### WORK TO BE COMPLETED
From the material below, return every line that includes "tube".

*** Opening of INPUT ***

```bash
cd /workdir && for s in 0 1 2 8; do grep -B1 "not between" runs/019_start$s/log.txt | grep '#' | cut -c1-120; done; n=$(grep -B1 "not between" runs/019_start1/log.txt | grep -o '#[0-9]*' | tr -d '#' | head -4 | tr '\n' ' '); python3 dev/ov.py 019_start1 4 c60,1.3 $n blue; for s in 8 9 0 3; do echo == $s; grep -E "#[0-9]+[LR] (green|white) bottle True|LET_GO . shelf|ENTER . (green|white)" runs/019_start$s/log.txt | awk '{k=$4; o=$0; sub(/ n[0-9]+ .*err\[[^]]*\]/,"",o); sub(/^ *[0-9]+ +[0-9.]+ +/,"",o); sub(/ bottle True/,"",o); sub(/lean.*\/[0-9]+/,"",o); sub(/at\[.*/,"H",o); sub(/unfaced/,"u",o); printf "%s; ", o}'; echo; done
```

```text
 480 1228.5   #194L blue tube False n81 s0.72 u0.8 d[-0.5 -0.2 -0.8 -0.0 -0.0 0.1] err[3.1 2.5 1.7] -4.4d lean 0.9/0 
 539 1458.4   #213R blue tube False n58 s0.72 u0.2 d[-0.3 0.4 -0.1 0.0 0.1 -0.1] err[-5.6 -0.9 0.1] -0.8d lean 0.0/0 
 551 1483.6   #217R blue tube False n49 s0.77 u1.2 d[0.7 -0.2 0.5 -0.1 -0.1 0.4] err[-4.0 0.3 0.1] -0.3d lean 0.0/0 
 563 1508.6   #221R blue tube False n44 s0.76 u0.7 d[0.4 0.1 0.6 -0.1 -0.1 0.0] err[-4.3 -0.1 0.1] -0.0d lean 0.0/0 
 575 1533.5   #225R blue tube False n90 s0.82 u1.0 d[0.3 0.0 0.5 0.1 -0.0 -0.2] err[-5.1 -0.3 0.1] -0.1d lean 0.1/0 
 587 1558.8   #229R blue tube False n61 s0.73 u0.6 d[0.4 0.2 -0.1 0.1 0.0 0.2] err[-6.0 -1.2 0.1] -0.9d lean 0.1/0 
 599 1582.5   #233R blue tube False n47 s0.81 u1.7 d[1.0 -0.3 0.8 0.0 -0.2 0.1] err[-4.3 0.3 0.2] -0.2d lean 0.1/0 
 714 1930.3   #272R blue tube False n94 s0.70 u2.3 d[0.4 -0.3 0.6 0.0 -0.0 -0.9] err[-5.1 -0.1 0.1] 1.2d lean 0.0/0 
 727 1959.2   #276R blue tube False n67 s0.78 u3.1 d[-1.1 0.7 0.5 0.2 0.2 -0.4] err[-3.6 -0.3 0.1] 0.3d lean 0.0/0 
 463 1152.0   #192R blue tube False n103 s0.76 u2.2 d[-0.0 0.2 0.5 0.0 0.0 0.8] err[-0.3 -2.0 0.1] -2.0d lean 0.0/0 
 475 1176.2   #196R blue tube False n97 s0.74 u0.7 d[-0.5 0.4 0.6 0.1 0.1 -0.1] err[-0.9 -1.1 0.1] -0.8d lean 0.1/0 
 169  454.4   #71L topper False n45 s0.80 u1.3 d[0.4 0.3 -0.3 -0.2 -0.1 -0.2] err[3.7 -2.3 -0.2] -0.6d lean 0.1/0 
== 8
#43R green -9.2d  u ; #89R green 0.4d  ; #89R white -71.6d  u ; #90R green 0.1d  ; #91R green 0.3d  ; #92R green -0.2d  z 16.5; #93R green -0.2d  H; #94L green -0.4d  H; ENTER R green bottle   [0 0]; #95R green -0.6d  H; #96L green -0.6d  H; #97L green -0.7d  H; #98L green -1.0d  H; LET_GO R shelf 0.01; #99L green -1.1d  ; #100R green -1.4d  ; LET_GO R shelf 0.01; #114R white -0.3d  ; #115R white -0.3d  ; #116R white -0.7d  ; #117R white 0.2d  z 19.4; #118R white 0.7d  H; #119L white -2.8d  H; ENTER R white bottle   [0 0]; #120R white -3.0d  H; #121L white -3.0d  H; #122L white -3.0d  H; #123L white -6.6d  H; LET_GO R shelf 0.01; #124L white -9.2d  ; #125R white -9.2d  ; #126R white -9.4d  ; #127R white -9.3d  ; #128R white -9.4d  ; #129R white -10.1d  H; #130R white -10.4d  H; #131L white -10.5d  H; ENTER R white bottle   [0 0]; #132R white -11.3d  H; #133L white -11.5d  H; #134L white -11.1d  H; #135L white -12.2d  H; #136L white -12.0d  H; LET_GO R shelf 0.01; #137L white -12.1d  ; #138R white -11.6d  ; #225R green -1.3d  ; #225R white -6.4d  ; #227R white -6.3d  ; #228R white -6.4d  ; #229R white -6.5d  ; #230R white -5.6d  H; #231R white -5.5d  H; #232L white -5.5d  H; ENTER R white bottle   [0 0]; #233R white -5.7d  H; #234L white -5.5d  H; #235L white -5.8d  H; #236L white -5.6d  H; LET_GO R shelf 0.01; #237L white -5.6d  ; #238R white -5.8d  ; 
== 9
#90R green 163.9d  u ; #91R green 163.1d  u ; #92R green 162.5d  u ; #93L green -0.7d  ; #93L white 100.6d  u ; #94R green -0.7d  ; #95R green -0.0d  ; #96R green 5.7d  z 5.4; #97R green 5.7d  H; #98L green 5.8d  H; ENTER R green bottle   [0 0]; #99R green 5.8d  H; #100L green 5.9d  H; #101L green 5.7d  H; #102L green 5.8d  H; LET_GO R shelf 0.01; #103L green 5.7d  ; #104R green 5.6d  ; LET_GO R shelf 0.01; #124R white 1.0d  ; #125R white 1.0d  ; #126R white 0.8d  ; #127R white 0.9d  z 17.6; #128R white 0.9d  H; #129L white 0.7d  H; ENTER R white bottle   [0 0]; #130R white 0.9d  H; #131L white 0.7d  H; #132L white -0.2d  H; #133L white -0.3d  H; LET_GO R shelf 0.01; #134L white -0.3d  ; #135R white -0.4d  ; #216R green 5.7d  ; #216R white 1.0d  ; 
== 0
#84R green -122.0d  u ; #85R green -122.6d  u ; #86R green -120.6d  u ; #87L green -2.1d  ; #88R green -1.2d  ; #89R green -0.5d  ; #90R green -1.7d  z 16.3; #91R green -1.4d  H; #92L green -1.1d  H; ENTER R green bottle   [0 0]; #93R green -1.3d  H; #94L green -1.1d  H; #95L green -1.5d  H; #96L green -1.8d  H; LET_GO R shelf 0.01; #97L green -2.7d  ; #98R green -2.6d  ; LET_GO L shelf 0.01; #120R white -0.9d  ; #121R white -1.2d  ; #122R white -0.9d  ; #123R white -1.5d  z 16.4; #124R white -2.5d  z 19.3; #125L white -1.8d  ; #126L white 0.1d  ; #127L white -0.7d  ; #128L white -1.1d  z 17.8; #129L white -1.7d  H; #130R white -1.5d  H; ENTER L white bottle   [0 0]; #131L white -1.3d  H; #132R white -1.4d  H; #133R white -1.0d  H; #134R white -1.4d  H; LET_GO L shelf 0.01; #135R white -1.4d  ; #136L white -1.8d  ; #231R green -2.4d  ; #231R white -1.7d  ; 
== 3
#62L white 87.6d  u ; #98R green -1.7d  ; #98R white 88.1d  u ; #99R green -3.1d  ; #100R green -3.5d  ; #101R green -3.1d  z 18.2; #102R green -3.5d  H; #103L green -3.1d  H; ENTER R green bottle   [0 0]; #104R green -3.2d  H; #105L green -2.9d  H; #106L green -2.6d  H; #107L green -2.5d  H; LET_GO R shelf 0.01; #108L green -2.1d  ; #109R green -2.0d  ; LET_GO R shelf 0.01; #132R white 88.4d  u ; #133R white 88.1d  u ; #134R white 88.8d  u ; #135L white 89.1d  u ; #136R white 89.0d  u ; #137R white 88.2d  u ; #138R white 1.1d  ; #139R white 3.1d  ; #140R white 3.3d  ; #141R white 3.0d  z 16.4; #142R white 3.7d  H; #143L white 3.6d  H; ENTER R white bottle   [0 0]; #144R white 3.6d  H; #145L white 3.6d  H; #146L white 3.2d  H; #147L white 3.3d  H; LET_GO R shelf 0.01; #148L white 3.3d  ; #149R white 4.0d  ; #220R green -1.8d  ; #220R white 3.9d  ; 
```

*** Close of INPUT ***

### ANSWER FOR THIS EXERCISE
 480 1228.5   #194L blue tube False n81 s0.72 u0.8 d[-0.5 -0.2 -0.8 -0.0 -0.0 0.1] err[3.1 2.5 1.7] -4.4d lean 0.9/0 
 539 1458.4   #213R blue tube False n58 s0.72 u0.2 d[-0.3 0.4 -0.1 0.0 0.1 -0.1] err[-5.6 -0.9 0.1] -0.8d lean 0.0/0 
 551 1483.6   #217R blue tube False n49 s0.77 u1.2 d[0.7 -0.2 0.5 -0.1 -0.1 0.4] err[-4.0 0.3 0.1] -0.3d lean 0.0/0 
 563 1508.6   #221R blue tube False n44 s0.76 u0.7 d[0.4 0.1 0.6 -0.1 -0.1 0.0] err[-4.3 -0.1 0.1] -0.0d lean 0.0/0 
 575 1533.5   #225R blue tube False n90 s0.82 u1.0 d[0.3 0.0 0.5 0.1 -0.0 -0.2] err[-5.1 -0.3 0.1] -0.1d lean 0.1/0 
 587 1558.8   #229R blue tube False n61 s0.73 u0.6 d[0.4 0.2 -0.1 0.1 0.0 0.2] err[-6.0 -1.2 0.1] -0.9d lean 0.1/0 
 599 1582.5   #233R blue tube False n47 s0.81 u1.7 d[1.0 -0.3 0.8 0.0 -0.2 0.1] err[-4.3 0.3 0.2] -0.2d lean 0.1/0 
 714 1930.3   #272R blue tube False n94 s0.70 u2.3 d[0.4 -0.3 0.6 0.0 -0.0 -0.9] err[-5.1 -0.1 0.1] 1.2d lean 0.0/0 
 727 1959.2   #276R blue tube False n67 s0.78 u3.1 d[-1.1 0.7 0.5 0.2 0.2 -0.4] err[-3.6 -0.3 0.1] 0.3d lean 0.0/0 
 463 1152.0   #192R blue tube False n103 s0.76 u2.2 d[-0.0 0.2 0.5 0.0 0.0 0.8] err[-0.3 -2.0 0.1] -2.0d lean 0.0/0 
 475 1176.2   #196R blue tube False n97 s0.74 u0.7 d[-0.5 0.4 0.6 0.1 0.1 -0.1] err[-0.9 -1.1 0.1] -0.8d lean 0.1/0 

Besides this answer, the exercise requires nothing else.